Abstracts

Dravet syndrome is one of the most severe and medically intractable forms of childhood epilepsy. Stiripentol (STP) has been shown to have a unique efficacy in this syndrome. The manufacturer of STP had provided this medication as [quot]compassionate release[quot], however effective February 2004, families have been required to cover the costs for this medication. Third party insurance will not cover these costs, as this medication is available only through the Special Access Programme of Health Canada. This study compares the medical costs in children with Dravet syndrome, pre and post STP initiation. The medical costs of all four children (aged 18 mos to 11 yrs 11 mo) with Dravet syndrome followed in the Refractory Epilepsy clinic at the Alberta Childrens Hospital who were treated with STP were assessed over three time periods:
1. Pre-treatment: the year preceding STP initiation (or in children commencing STP prior to 1 year after seizure onset, the time from seizure onset to STP initiation)
2. Titration: the month following initiation during which titration to therapeutic dose was achieved
3. Post-treatment: the first year following the Titration period (or in children who have not yet been treated for a one year period, the total duration of follow-up available).
Costs assessed included hospitalization and clinic fees, ER visits, ambulance/EMS costs and physician billings, but medication costs were excluded. Families also completed a QOLCE for the pre and post-treatment periods.

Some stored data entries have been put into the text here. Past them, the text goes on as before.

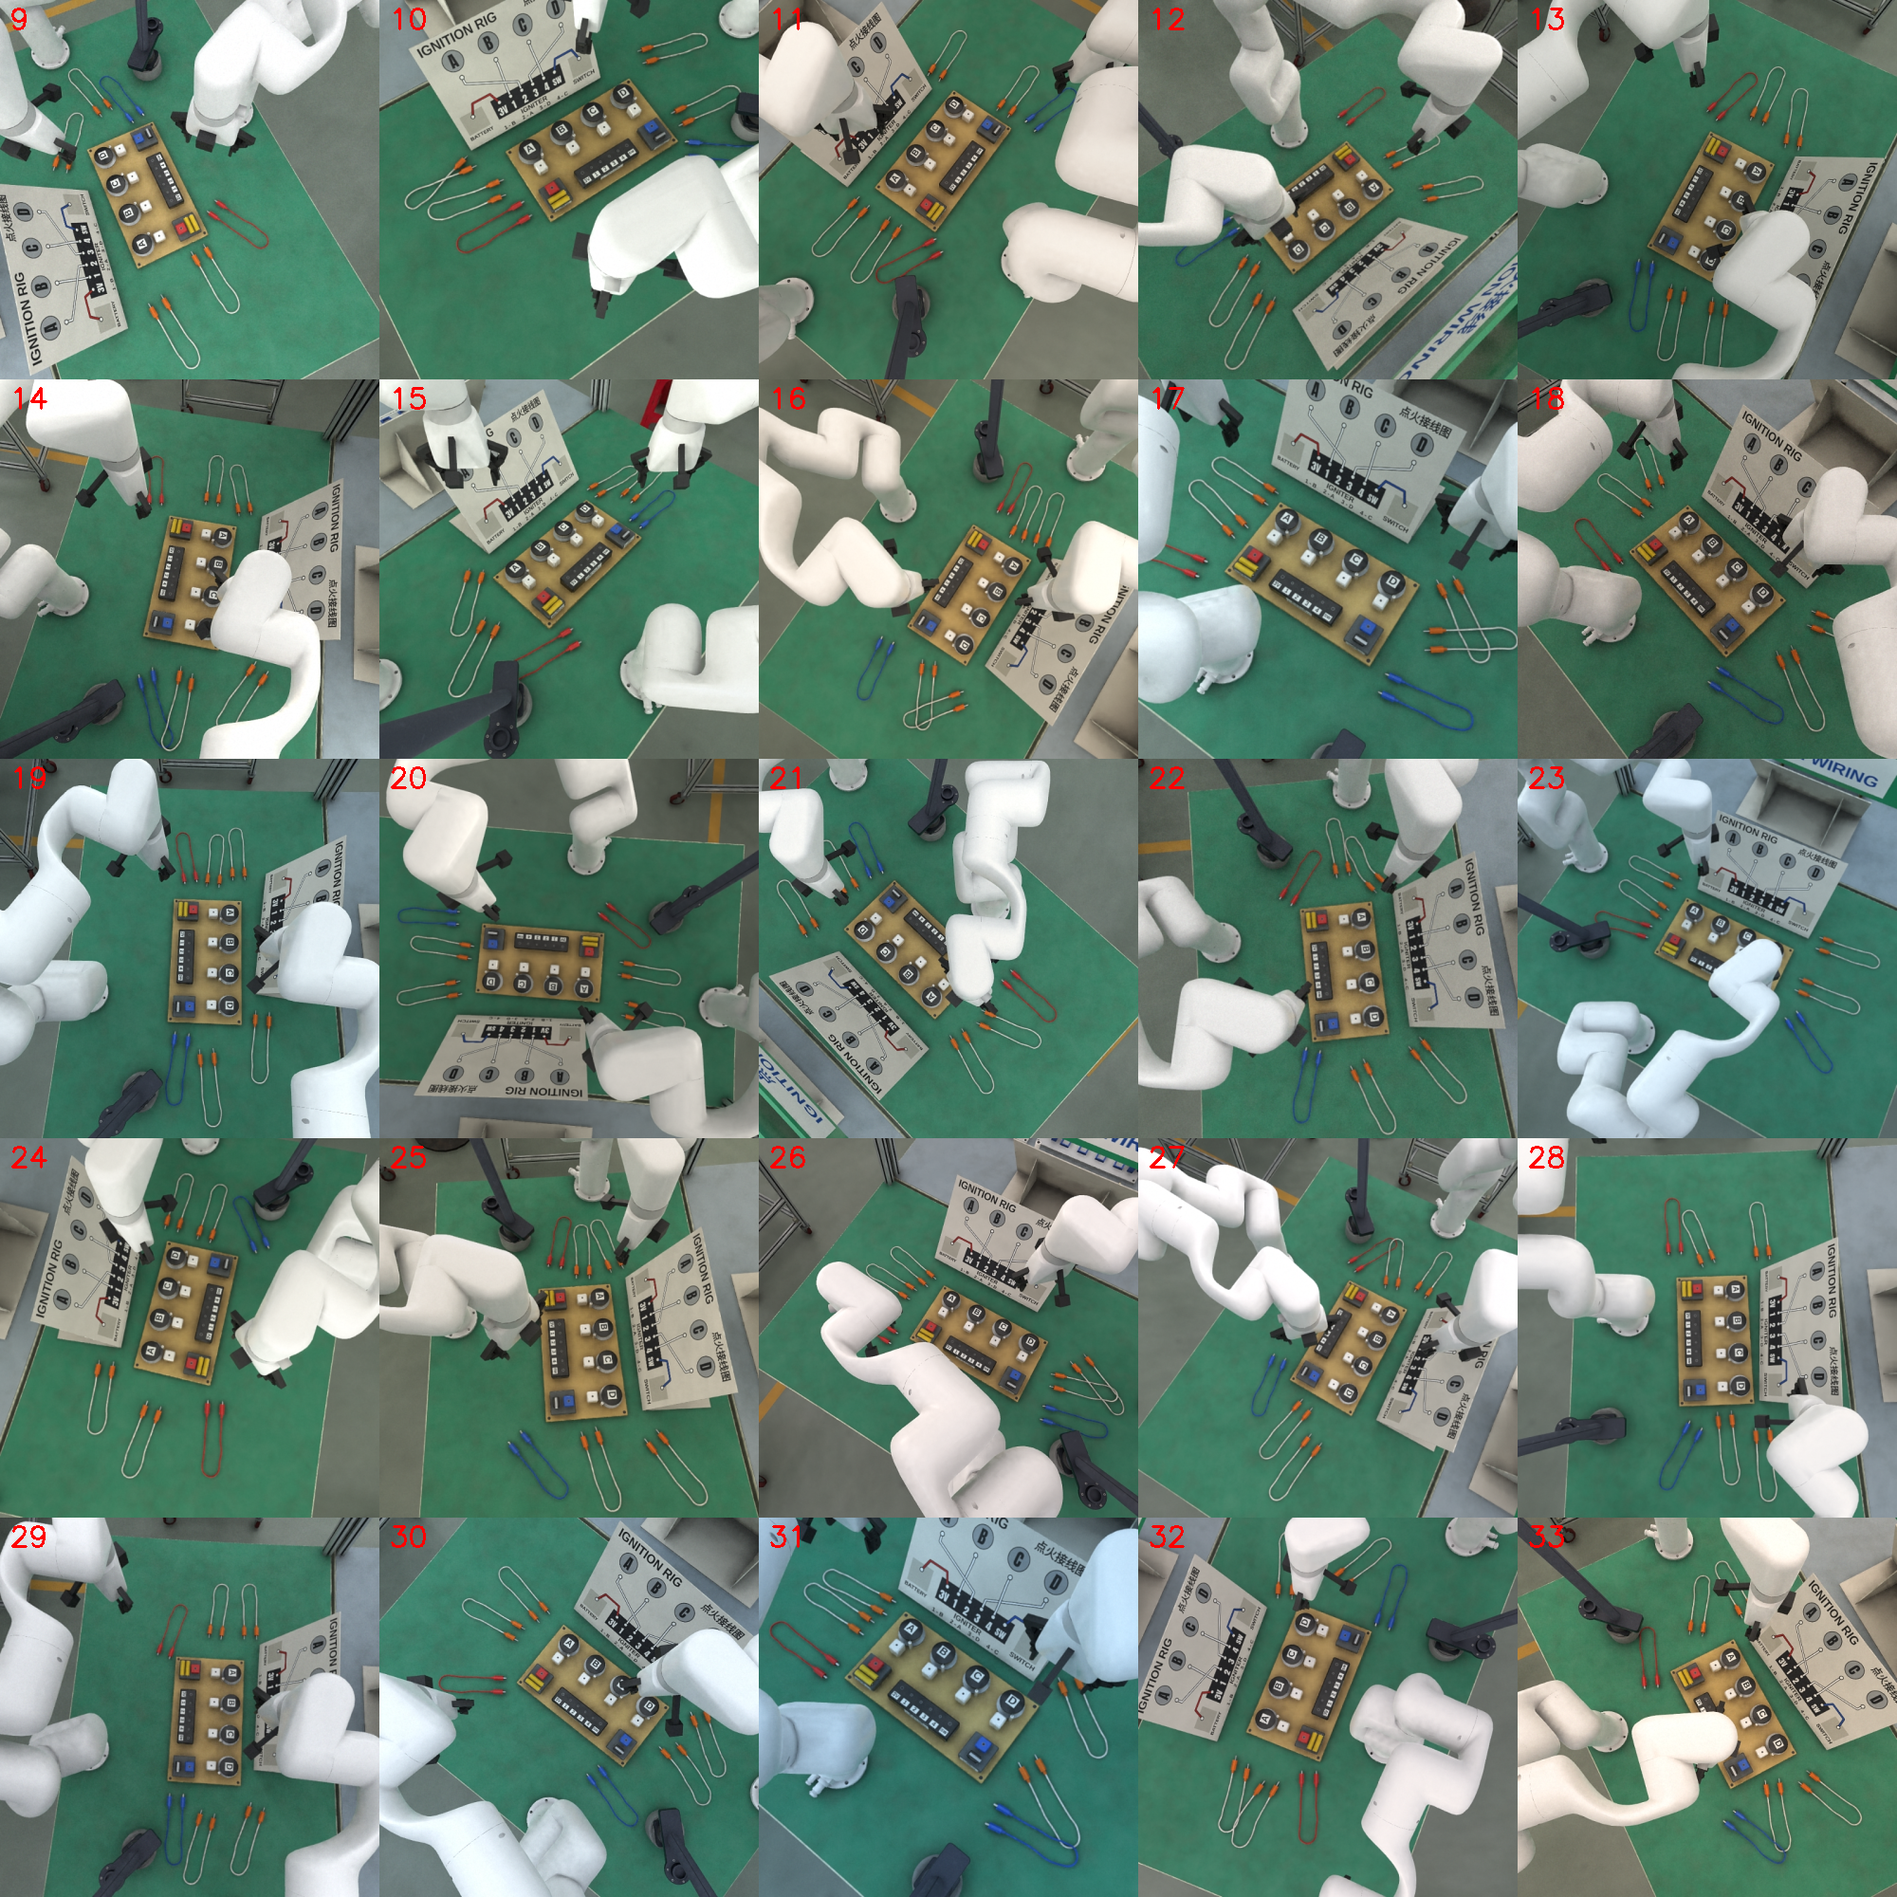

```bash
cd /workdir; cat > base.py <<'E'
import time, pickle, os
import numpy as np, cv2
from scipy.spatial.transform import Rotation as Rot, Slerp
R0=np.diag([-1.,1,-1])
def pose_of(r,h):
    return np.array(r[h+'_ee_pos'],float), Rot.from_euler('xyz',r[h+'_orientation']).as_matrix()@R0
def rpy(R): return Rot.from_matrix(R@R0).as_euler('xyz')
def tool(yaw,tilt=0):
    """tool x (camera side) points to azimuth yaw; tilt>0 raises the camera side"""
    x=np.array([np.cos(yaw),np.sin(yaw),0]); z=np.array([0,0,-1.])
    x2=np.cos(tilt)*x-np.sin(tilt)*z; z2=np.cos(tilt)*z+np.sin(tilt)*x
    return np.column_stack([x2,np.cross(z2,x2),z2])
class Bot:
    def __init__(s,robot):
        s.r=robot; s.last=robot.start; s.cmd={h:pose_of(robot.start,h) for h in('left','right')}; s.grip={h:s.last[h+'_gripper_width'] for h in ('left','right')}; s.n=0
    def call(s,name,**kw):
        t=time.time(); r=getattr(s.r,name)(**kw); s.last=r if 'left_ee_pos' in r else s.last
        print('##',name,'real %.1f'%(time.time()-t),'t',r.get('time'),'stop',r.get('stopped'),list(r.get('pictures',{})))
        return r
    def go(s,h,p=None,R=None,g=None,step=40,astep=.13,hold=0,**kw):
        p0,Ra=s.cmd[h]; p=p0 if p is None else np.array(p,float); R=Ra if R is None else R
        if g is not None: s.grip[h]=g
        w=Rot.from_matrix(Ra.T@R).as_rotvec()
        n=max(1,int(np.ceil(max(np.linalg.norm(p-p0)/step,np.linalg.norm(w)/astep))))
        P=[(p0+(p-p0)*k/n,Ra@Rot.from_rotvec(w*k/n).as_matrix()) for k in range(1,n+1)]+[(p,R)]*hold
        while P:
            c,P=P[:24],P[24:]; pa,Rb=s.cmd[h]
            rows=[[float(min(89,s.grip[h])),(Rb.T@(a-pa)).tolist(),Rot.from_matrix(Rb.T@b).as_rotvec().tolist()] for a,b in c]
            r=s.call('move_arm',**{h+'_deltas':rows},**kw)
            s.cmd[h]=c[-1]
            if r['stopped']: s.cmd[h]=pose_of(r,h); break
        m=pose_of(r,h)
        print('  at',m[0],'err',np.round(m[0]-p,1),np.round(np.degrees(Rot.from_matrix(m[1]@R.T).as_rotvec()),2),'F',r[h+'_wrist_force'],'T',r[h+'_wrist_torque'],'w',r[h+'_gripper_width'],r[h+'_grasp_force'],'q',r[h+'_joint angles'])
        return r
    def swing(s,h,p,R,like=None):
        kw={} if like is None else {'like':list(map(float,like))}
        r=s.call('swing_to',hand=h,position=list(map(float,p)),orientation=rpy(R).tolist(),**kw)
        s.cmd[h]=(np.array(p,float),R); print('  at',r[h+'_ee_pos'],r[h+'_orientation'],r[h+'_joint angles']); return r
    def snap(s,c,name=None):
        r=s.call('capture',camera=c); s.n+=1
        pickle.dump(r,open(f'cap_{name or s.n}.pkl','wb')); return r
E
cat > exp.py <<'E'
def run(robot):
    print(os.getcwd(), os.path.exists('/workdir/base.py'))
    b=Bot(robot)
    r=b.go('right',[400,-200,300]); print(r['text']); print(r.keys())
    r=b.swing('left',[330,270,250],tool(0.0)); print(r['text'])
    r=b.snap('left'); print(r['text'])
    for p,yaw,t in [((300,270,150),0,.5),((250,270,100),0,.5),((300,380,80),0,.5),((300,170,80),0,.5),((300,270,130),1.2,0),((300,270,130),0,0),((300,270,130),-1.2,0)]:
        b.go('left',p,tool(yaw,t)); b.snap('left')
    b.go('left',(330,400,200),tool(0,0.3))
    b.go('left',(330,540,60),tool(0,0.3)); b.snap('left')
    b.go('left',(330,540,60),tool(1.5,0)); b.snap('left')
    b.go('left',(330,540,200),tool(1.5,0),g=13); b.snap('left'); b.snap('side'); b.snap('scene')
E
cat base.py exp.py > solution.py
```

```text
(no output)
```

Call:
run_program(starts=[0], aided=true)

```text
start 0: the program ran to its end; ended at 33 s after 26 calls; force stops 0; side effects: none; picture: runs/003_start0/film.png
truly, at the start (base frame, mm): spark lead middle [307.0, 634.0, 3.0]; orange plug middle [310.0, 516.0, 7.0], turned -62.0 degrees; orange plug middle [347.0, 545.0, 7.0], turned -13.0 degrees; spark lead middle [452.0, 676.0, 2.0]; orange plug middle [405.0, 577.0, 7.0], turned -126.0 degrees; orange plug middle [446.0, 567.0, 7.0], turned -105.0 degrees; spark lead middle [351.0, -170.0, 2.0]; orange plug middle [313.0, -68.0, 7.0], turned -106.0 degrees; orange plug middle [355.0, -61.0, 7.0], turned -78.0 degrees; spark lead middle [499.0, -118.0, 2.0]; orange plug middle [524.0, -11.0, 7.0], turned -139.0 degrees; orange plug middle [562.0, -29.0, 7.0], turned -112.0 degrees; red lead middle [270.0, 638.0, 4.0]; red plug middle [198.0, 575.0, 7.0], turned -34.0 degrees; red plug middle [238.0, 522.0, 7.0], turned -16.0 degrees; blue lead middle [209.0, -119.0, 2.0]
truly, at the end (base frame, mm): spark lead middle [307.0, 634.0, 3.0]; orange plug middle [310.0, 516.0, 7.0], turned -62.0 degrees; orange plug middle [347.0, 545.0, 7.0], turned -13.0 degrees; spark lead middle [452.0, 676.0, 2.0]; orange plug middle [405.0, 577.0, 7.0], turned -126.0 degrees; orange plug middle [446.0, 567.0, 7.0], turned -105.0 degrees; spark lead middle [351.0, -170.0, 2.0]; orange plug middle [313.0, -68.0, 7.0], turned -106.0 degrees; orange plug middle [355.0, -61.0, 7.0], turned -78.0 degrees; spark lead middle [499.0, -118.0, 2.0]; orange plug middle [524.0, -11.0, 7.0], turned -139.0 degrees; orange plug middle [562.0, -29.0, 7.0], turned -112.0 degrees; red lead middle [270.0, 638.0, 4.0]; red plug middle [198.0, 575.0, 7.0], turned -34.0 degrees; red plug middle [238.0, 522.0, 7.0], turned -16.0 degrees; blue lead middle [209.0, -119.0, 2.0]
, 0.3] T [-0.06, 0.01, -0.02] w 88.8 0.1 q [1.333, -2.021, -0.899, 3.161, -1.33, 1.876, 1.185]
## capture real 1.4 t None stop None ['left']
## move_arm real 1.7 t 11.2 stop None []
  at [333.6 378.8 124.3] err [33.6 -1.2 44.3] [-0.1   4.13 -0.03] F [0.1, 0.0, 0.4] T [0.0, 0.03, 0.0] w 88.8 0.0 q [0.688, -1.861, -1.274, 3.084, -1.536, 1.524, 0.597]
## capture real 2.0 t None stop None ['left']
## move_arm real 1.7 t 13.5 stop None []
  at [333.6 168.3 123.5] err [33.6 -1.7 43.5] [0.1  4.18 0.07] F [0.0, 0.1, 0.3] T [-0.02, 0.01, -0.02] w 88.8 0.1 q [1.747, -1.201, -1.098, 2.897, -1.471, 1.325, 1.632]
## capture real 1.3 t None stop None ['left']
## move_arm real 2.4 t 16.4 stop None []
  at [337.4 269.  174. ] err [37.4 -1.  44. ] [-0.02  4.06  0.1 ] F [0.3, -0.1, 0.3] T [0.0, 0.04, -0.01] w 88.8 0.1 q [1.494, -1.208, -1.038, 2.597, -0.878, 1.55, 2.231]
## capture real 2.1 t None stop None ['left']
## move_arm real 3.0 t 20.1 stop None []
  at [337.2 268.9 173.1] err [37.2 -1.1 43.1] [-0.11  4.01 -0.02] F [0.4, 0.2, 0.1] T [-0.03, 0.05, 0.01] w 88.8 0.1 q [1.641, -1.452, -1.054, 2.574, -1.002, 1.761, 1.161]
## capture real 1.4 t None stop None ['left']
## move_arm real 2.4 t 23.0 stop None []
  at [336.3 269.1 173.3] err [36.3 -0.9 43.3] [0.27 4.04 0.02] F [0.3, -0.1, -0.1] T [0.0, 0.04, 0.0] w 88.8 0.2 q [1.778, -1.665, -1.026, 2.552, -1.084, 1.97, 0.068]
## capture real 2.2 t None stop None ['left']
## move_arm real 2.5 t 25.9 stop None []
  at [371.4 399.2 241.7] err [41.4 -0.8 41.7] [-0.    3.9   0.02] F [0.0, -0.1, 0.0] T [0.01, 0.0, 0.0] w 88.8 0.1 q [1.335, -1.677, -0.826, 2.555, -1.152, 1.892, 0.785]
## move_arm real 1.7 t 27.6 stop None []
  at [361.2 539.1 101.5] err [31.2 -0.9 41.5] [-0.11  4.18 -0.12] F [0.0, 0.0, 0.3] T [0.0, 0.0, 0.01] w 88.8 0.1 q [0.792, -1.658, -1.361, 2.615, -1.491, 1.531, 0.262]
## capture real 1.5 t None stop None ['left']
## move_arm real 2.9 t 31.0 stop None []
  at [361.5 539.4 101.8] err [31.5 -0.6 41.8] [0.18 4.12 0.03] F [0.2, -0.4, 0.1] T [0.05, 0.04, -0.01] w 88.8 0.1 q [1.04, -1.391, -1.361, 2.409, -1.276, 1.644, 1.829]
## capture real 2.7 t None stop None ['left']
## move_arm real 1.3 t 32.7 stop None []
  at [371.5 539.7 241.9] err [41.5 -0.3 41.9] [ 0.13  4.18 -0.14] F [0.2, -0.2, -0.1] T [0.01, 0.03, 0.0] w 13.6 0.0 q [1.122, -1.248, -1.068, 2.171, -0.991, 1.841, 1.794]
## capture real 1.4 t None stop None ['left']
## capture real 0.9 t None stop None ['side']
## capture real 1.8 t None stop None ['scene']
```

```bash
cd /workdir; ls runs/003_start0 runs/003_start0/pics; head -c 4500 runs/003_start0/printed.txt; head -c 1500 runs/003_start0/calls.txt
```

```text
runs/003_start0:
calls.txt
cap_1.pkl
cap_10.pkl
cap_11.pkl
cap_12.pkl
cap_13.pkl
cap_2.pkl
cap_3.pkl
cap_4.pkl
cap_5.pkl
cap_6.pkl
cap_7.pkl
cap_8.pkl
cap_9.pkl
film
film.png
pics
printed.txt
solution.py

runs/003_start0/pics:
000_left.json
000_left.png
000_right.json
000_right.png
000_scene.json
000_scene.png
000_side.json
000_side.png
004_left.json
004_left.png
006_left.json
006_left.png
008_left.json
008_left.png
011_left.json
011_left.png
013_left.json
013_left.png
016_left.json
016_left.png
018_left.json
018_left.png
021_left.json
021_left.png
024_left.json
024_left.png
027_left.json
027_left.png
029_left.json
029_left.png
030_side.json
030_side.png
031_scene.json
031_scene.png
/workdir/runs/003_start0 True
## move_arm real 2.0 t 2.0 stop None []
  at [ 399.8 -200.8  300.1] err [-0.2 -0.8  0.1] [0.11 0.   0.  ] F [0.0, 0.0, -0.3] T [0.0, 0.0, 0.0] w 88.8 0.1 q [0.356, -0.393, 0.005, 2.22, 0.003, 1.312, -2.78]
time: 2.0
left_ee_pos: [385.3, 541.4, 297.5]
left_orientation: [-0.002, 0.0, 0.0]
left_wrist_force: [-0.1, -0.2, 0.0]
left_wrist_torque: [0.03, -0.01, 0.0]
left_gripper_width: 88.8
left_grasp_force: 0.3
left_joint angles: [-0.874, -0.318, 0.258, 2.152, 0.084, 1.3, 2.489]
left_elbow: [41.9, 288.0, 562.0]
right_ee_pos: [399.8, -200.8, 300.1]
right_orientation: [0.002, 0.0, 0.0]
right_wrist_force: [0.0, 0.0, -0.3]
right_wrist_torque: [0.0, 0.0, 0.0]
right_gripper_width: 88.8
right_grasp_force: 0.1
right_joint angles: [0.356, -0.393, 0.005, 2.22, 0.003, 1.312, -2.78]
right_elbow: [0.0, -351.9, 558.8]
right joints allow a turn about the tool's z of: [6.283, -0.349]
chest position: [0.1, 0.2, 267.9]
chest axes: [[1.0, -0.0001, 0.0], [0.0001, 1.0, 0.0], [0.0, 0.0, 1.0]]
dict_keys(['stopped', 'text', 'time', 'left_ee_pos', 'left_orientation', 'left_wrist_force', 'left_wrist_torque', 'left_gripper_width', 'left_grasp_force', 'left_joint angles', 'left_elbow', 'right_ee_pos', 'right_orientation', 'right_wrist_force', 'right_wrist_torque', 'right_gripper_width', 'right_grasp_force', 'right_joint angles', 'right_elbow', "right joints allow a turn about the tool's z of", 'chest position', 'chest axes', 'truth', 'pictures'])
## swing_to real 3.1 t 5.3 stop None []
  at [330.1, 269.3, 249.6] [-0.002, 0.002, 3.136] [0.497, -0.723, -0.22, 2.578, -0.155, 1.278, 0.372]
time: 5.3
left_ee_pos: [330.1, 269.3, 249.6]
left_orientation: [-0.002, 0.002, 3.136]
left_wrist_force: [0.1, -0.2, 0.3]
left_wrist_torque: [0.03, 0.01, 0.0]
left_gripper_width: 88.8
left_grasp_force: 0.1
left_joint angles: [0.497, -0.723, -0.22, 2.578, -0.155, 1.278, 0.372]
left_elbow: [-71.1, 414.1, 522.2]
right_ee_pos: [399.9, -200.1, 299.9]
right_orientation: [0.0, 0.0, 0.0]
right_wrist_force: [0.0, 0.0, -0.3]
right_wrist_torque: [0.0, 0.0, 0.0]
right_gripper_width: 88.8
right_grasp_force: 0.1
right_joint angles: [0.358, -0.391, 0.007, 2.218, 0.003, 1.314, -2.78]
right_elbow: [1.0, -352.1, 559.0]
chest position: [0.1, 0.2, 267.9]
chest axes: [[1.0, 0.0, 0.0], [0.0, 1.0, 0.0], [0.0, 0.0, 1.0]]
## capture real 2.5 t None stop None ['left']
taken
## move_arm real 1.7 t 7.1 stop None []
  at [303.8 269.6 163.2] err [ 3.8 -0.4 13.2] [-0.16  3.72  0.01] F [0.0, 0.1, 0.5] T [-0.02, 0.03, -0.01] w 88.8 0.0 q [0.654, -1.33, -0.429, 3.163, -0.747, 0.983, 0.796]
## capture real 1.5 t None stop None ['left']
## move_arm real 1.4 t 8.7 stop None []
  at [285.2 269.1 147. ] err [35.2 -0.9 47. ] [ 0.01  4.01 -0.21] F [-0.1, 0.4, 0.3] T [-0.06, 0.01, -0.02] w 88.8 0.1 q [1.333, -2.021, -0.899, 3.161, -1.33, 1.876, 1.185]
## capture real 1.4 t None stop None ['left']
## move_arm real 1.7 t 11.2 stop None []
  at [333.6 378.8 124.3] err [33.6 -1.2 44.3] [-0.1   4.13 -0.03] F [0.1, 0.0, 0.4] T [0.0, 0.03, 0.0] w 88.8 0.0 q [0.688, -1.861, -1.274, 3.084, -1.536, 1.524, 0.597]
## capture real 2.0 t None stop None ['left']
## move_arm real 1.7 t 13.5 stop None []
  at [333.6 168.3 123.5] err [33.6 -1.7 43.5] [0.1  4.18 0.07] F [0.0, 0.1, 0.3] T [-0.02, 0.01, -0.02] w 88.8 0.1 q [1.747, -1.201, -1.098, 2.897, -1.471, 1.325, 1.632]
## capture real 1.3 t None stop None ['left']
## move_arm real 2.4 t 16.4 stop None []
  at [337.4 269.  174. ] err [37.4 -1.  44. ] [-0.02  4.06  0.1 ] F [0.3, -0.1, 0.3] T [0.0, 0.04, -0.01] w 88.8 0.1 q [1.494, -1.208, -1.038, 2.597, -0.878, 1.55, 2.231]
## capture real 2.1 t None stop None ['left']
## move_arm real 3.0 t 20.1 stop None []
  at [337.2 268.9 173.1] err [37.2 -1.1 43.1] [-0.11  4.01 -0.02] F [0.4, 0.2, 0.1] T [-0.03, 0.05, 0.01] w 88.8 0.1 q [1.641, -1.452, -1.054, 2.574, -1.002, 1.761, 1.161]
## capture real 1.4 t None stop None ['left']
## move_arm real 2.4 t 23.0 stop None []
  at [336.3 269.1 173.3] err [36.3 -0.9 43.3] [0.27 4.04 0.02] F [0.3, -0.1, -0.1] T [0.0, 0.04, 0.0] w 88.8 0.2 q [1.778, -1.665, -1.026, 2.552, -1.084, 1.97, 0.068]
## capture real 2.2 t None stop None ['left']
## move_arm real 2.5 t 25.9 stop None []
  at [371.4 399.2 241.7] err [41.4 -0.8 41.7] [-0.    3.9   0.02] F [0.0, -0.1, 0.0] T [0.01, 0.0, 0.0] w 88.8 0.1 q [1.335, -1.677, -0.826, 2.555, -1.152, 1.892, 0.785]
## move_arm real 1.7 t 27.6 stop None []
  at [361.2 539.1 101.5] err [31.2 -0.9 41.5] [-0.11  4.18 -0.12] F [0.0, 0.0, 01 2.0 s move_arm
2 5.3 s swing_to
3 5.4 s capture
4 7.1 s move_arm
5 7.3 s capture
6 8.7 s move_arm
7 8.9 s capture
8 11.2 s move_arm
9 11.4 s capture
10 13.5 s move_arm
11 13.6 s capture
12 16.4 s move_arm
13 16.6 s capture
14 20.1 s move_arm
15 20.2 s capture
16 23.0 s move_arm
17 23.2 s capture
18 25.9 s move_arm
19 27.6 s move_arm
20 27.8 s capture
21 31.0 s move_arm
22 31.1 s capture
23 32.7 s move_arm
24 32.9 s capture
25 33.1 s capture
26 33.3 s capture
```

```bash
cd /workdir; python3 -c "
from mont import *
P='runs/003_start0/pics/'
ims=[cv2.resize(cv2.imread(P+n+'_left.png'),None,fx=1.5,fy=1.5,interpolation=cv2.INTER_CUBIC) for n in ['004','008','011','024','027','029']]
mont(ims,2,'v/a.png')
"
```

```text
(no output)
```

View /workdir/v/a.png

The mean monthly medical costs for the Pre-treatment and Post-treatment periods were calculated for each patient. All 4 children showed a significant reduction in seizure frequency on STP (with benzodiazepine). Three of the four children have been treated with STP for at least one year, while the fourth has only completed 2 months of the Post-treatment period to date. The average monthly medical cost was lower post-treatment (mean of $93, range $40-160) compared to pre-treatment (mean of $2573, range $215-8415). Cost reduction was most dramatic in the 3 younger patients (ages 18 mos - 4 yrs 2 mos at initiation, range $516-8375 per month) than in the older child (11 yrs 11 mos at initiation, $55 per month). QOLCE markedly improved in 3 of 4 cases. The savings in medical costs by far exceeded the actual cost of STP (mean $135/mo, range $75-300). STP initiation was associated with a reduction in medical costs for all 4 children with Dravet syndrome, but the reduction appeared most significant for younger patients. This medication is clearly cost-effective and should be initiated early on after the clinical diagnosis of Dravet syndrome is made. In a publically funded health-care system, funding should be obtained for families who are financially unable to afford STP.